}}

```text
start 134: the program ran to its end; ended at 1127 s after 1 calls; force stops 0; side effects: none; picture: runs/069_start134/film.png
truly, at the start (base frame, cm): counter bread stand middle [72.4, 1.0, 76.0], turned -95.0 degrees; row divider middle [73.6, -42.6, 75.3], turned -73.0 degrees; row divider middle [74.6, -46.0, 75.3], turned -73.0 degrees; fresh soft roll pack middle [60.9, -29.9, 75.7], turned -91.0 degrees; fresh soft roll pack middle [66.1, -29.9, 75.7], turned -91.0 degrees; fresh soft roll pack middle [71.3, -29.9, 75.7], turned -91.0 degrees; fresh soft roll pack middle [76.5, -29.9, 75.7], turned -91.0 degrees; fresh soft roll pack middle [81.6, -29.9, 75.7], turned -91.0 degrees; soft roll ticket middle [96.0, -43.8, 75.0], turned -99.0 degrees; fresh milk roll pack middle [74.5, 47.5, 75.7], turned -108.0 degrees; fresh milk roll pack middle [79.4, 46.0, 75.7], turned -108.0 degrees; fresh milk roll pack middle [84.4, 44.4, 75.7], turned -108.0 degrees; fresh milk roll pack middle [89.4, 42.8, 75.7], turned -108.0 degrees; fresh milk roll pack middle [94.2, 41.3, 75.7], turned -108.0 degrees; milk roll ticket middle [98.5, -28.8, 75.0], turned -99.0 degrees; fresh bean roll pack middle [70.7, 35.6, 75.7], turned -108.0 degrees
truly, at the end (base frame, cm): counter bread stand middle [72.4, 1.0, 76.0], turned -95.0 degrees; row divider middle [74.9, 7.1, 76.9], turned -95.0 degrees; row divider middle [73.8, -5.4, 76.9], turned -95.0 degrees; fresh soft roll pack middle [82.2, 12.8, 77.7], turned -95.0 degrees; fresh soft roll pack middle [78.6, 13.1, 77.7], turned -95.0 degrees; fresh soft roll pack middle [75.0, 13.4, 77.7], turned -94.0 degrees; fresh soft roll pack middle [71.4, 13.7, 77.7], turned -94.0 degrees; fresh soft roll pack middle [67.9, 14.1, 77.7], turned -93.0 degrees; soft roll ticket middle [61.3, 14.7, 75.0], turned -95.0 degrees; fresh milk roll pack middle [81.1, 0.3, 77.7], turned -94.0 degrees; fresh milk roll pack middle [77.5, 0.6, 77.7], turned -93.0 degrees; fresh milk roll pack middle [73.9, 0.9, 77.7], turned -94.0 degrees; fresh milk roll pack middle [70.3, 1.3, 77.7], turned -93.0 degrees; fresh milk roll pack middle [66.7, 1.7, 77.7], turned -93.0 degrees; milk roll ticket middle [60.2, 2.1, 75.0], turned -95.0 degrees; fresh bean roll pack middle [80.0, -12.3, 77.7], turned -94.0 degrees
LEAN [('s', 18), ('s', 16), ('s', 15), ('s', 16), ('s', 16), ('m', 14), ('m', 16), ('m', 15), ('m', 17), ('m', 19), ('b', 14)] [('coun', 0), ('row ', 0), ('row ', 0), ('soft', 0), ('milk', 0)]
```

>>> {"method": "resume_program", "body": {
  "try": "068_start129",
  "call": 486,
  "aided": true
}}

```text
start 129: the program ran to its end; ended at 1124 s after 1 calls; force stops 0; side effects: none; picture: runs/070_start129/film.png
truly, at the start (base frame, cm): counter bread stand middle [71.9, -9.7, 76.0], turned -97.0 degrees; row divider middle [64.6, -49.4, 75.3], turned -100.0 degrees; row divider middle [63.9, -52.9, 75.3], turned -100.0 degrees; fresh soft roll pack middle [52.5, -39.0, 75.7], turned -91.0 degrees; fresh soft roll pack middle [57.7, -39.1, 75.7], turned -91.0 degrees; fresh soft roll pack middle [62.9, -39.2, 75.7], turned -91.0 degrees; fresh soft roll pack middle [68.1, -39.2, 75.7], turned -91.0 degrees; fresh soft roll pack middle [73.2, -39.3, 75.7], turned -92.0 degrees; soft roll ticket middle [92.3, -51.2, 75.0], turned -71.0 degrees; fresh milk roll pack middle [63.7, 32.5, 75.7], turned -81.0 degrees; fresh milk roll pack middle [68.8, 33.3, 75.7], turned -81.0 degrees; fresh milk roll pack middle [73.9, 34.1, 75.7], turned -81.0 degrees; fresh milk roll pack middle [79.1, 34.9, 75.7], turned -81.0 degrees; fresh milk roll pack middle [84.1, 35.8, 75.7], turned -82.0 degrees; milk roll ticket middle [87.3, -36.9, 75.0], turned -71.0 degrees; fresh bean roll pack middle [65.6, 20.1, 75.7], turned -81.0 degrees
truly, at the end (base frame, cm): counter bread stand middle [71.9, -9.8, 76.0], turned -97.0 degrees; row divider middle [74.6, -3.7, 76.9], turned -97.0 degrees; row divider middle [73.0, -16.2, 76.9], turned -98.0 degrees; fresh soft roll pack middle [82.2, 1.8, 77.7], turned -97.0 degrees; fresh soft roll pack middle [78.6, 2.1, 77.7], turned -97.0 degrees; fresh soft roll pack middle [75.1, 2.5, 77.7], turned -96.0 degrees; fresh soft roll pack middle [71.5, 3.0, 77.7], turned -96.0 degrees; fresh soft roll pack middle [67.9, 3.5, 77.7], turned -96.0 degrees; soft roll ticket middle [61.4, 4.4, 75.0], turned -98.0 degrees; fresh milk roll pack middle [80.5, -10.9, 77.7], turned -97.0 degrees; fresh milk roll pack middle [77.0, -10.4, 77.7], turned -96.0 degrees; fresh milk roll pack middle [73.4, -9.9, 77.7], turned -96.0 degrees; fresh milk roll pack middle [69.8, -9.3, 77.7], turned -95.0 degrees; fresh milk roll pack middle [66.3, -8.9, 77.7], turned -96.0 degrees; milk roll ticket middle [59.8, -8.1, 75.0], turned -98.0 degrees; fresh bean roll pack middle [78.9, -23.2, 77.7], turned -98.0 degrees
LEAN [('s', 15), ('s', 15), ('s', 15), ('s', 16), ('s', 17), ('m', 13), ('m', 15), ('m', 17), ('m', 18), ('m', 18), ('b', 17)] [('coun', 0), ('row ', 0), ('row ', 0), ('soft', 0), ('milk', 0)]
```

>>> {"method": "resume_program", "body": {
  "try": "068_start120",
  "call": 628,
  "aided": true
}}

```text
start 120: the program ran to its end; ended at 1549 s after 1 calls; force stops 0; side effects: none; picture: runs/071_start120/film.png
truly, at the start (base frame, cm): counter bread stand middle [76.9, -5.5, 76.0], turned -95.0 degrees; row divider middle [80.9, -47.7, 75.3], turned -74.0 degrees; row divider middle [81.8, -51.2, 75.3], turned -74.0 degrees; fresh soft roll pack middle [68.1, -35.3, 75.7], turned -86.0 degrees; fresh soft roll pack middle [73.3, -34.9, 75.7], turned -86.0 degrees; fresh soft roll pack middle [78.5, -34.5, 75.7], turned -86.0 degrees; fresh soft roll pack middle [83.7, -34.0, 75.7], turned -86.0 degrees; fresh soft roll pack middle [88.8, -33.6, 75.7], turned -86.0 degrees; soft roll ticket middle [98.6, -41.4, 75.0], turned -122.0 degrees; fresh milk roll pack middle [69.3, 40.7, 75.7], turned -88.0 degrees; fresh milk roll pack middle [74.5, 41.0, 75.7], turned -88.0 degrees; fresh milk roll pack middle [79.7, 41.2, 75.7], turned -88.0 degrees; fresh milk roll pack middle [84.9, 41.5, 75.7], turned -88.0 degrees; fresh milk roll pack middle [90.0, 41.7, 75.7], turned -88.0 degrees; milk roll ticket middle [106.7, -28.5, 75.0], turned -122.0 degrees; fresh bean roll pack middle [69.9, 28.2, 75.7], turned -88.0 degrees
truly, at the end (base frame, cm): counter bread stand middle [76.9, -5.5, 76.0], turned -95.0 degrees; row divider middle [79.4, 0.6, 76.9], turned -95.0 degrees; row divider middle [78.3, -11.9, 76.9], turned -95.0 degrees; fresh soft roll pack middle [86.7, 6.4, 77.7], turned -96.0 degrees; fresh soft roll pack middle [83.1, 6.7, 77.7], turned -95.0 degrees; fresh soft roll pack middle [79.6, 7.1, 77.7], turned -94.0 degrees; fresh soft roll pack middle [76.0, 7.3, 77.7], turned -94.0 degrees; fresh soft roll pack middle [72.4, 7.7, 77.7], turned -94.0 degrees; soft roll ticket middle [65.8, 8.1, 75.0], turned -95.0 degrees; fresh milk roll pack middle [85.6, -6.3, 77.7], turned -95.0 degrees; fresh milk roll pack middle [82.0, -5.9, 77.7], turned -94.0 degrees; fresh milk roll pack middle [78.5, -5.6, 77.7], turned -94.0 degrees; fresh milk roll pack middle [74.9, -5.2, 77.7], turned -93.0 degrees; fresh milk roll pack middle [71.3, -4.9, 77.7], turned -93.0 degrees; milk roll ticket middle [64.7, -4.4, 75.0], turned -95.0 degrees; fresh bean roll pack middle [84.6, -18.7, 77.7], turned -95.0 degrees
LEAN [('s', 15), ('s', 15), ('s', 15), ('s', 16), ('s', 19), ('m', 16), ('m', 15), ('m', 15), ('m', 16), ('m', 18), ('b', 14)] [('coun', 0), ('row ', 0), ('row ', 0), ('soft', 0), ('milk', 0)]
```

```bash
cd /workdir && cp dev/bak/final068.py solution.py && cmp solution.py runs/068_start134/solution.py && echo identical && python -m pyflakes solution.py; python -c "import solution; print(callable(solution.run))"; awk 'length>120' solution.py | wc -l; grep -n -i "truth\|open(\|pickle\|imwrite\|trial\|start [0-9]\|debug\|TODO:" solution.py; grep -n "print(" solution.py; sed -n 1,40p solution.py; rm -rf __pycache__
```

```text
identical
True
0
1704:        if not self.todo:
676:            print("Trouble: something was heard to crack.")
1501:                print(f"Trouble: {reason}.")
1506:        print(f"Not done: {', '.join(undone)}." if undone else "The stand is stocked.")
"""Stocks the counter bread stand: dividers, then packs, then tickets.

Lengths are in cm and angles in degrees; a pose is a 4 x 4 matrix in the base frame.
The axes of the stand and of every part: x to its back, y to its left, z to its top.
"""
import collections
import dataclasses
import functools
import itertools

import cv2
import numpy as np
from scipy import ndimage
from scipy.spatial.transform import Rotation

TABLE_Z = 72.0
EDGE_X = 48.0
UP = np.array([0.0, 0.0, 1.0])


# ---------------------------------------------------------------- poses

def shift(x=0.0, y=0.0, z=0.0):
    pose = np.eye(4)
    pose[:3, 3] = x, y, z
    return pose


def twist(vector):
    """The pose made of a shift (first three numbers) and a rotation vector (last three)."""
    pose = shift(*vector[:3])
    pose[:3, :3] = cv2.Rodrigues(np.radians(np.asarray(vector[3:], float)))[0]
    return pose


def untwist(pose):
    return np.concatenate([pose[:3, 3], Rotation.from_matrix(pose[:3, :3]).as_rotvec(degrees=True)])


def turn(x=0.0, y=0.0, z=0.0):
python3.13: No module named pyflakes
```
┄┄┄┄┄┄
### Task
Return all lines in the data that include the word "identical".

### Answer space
cd /workdir && cp dev/bak/final068.py solution.py && cmp solution.py runs/068_start134/solution.py && echo identical && python -m pyflakes solution.py; python -c "import solution; print(callable(solution.run))"; awk 'length>120' solution.py | wc -l; grep -n -i "truth\|open(\|pickle\|imwrite\|trial\|start [0-9]\|debug\|TODO:" solution.py; grep -n "print(" solution.py; sed -n 1,40p solution.py; rm -rf __pycache__
identical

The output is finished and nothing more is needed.